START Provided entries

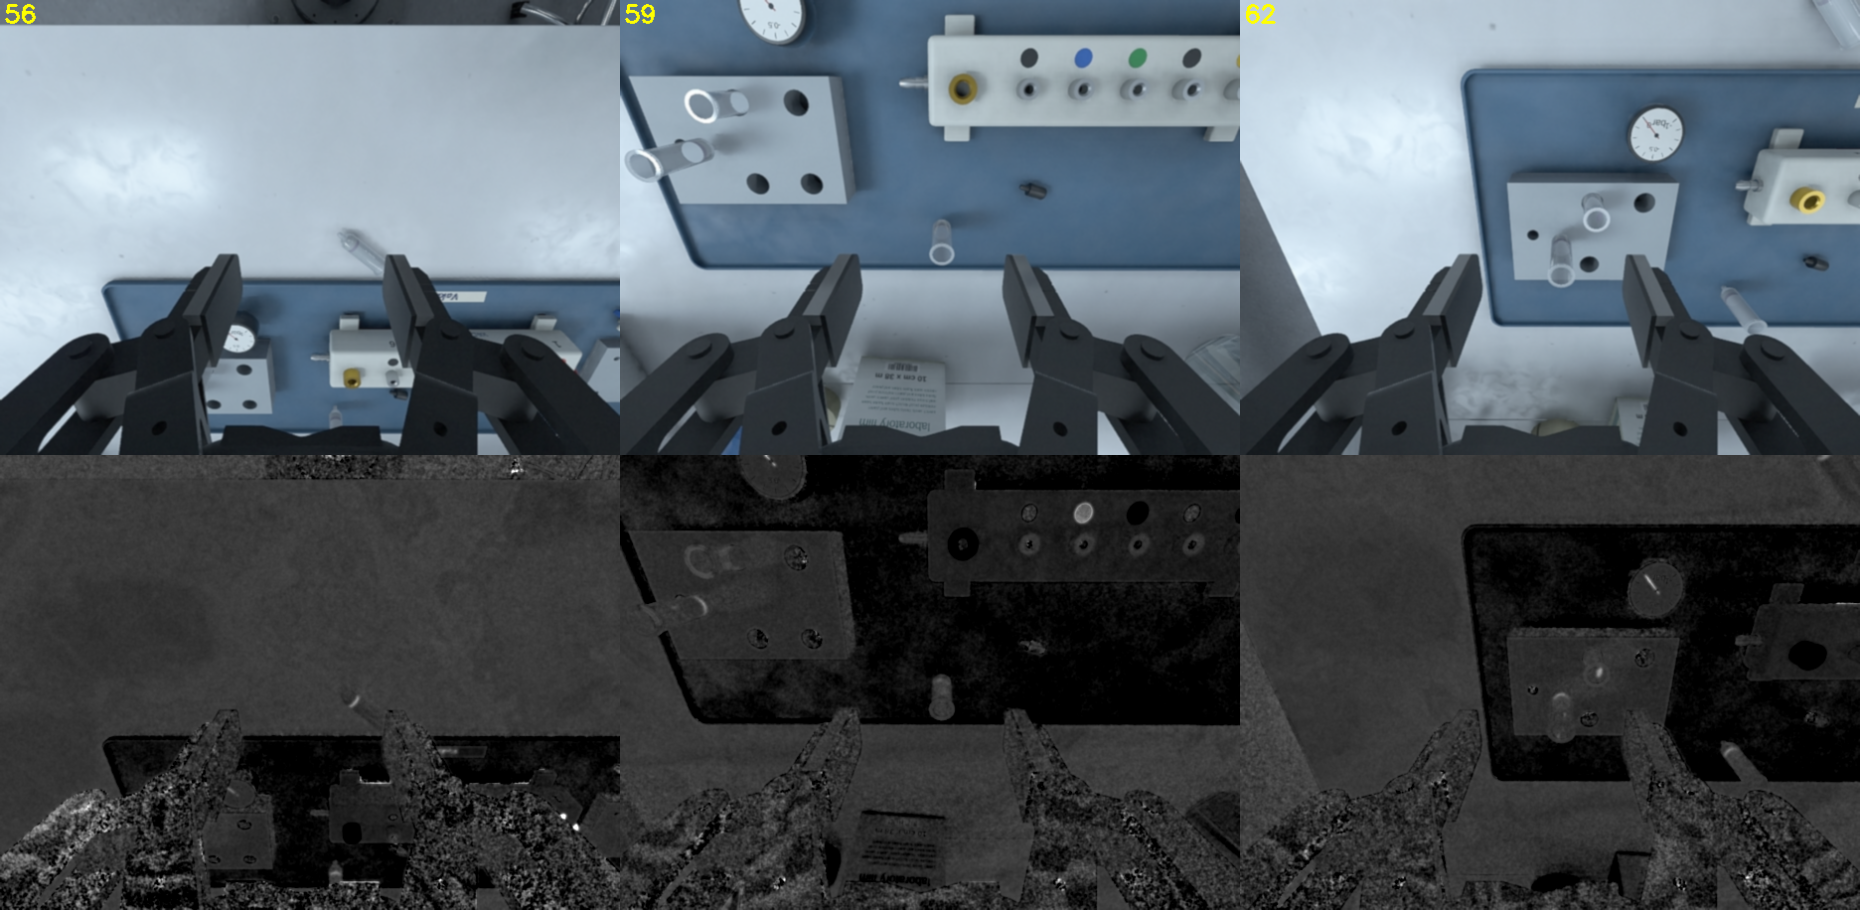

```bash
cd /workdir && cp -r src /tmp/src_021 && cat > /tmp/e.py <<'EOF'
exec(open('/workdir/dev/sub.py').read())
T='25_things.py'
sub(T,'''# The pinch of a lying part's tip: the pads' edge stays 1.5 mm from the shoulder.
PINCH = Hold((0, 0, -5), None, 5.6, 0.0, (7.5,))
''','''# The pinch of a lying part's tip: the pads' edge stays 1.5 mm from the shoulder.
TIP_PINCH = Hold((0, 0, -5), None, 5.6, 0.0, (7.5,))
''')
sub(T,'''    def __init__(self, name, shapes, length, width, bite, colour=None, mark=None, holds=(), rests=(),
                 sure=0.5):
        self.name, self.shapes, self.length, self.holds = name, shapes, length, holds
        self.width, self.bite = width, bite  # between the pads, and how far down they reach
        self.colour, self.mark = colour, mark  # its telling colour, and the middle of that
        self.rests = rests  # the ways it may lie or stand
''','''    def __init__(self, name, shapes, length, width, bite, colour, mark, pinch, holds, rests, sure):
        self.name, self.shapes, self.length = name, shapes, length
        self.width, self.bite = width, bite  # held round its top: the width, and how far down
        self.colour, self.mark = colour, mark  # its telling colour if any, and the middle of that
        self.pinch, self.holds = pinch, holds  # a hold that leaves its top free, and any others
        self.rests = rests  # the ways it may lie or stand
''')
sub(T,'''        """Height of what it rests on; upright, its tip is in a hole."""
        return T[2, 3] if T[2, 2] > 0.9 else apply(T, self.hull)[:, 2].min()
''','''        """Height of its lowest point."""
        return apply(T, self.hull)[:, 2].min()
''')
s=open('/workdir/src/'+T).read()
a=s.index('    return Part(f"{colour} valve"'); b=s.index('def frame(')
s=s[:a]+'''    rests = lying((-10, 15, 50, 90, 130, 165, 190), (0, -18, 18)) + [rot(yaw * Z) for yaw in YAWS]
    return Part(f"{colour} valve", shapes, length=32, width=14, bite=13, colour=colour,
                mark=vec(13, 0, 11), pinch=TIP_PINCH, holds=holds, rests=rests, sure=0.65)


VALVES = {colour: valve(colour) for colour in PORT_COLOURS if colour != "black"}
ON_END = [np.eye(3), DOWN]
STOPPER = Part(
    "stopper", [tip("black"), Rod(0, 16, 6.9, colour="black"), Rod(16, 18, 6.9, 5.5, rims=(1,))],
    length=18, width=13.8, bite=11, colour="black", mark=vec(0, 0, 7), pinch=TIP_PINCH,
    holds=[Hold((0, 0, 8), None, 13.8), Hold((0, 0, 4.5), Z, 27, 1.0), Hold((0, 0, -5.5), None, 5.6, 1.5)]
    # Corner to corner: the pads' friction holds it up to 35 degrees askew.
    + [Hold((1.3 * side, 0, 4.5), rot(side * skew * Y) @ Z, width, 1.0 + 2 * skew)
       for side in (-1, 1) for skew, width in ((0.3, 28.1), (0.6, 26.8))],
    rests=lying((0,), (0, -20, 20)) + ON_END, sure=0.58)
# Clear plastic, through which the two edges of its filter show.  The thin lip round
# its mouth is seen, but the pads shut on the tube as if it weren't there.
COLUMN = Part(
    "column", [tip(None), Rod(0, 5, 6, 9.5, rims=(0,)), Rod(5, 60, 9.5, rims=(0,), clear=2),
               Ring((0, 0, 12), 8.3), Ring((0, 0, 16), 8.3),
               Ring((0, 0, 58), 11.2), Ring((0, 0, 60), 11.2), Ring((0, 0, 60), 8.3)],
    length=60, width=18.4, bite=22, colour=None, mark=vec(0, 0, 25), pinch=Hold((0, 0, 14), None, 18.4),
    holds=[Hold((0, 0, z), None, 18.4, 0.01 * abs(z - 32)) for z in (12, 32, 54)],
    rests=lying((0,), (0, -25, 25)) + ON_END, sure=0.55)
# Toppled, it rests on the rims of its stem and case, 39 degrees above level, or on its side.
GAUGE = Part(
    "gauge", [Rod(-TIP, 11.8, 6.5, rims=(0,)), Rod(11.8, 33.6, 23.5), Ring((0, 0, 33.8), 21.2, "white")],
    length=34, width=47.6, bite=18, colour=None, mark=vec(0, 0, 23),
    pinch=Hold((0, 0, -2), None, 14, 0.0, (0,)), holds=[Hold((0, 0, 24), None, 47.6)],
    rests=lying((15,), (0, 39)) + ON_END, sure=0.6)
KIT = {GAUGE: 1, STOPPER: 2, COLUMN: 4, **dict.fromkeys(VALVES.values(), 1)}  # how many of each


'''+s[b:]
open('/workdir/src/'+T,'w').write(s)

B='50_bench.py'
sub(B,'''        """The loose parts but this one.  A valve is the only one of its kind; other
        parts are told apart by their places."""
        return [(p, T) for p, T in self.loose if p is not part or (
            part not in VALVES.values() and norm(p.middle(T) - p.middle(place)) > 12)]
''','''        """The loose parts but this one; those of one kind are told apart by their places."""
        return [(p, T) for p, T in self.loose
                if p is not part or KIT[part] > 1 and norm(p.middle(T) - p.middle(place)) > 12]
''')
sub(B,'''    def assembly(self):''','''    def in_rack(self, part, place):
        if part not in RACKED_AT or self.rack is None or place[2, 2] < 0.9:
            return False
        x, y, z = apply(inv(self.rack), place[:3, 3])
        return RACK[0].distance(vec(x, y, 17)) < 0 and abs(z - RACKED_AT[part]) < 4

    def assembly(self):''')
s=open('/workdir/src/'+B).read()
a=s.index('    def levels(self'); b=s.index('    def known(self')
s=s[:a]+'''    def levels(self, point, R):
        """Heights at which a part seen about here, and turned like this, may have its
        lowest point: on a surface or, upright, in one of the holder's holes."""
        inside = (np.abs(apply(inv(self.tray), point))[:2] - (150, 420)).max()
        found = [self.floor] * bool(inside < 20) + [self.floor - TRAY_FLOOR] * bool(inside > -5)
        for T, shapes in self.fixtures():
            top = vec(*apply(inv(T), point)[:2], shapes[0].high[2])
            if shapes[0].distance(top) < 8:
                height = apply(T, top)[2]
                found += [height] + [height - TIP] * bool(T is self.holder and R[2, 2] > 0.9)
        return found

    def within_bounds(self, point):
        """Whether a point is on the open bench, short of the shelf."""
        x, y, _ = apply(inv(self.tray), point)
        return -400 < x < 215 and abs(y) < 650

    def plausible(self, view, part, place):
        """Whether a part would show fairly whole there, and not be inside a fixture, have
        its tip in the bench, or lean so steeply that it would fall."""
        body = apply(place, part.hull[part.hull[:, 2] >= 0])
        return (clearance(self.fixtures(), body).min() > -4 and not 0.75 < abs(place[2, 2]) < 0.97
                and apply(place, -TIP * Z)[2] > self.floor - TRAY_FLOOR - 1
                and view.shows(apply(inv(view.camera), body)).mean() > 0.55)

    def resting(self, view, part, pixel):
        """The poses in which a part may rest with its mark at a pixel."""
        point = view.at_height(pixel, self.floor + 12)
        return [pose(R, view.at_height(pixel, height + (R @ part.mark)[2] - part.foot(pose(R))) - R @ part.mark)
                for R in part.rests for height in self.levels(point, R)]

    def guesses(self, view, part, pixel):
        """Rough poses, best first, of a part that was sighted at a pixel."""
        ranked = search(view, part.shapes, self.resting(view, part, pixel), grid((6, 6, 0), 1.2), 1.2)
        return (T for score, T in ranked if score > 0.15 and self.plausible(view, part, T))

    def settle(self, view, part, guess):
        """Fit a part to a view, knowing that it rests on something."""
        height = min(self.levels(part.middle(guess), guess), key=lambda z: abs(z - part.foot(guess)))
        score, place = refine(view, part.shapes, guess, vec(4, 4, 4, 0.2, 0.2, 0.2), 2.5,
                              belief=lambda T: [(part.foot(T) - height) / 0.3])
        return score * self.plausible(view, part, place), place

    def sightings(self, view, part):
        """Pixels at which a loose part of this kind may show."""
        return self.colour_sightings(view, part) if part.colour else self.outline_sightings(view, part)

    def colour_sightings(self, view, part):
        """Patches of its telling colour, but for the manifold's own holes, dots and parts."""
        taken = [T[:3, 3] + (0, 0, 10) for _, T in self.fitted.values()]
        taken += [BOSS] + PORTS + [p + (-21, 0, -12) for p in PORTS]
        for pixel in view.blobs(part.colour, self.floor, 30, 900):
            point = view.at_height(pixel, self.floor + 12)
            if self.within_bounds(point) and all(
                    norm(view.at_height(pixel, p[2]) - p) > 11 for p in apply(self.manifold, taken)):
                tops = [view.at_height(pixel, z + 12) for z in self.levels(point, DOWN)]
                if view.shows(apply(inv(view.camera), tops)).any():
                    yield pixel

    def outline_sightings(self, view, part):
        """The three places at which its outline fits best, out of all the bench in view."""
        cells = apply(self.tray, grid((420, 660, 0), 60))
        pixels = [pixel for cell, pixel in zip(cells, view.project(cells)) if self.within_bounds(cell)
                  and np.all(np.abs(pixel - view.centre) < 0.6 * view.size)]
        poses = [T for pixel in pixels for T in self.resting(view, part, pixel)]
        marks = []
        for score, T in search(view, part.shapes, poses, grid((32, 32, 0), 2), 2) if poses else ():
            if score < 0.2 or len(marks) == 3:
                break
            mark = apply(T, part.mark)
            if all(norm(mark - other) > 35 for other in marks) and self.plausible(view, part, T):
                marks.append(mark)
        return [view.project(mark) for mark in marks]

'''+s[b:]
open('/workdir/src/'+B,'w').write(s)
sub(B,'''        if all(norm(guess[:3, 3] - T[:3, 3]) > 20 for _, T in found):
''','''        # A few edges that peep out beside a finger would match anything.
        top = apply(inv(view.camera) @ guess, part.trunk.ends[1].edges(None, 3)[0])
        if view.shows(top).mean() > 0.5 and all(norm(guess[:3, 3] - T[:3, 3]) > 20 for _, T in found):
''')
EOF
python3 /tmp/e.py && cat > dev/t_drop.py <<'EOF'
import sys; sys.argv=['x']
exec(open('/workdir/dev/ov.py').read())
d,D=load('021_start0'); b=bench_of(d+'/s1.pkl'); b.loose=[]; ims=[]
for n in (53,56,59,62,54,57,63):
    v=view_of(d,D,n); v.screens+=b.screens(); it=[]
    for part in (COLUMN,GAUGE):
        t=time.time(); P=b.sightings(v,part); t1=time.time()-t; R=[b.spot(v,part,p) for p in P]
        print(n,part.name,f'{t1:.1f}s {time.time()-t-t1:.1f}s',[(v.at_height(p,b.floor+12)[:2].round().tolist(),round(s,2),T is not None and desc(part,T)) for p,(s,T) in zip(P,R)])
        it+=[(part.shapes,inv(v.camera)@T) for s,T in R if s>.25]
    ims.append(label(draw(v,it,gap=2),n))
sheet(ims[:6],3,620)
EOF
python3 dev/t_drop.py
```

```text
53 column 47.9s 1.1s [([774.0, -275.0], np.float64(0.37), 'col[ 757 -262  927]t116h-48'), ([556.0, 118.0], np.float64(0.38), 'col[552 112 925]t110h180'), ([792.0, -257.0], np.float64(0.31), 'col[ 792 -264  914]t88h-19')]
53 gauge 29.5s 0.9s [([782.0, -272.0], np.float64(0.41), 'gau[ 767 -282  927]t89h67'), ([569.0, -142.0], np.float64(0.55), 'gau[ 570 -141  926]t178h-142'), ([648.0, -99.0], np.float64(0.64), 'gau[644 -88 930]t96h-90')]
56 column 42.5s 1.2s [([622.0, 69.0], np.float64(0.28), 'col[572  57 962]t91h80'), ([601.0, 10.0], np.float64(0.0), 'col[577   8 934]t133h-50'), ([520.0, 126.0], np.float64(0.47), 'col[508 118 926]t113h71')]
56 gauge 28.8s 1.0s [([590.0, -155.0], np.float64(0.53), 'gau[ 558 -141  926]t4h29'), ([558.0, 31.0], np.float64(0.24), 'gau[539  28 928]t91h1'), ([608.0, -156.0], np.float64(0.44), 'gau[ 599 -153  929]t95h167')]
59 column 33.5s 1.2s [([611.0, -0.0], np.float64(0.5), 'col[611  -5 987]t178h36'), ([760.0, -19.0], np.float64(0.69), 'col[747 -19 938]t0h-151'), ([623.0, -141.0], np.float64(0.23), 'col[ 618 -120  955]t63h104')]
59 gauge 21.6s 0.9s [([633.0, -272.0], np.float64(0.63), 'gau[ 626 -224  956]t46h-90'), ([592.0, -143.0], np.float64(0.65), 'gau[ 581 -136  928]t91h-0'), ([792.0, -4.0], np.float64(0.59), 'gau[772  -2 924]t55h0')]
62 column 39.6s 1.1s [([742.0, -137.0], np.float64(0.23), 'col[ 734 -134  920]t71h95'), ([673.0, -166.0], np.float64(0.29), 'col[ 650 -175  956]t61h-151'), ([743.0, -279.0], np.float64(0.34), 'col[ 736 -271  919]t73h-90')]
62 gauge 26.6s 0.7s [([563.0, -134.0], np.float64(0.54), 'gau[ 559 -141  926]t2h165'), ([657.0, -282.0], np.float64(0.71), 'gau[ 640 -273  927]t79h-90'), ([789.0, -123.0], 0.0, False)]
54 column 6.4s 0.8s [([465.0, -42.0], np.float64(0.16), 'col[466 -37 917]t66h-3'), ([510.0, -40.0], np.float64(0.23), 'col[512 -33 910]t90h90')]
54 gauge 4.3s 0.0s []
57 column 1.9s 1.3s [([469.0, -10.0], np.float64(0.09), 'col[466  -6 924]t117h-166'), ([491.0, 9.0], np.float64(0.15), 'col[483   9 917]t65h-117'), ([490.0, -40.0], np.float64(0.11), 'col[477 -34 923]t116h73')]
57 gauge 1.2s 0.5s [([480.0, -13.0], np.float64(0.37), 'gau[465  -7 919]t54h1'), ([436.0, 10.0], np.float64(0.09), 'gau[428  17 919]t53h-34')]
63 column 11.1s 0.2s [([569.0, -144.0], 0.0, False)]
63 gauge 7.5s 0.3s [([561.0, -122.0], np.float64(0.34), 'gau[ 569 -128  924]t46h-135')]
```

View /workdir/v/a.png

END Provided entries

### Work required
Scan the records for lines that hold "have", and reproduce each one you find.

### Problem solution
        """Heights at which a part seen about here, and turned like this, may have its
        """Whether a part would show fairly whole there, and not be inside a fixture, have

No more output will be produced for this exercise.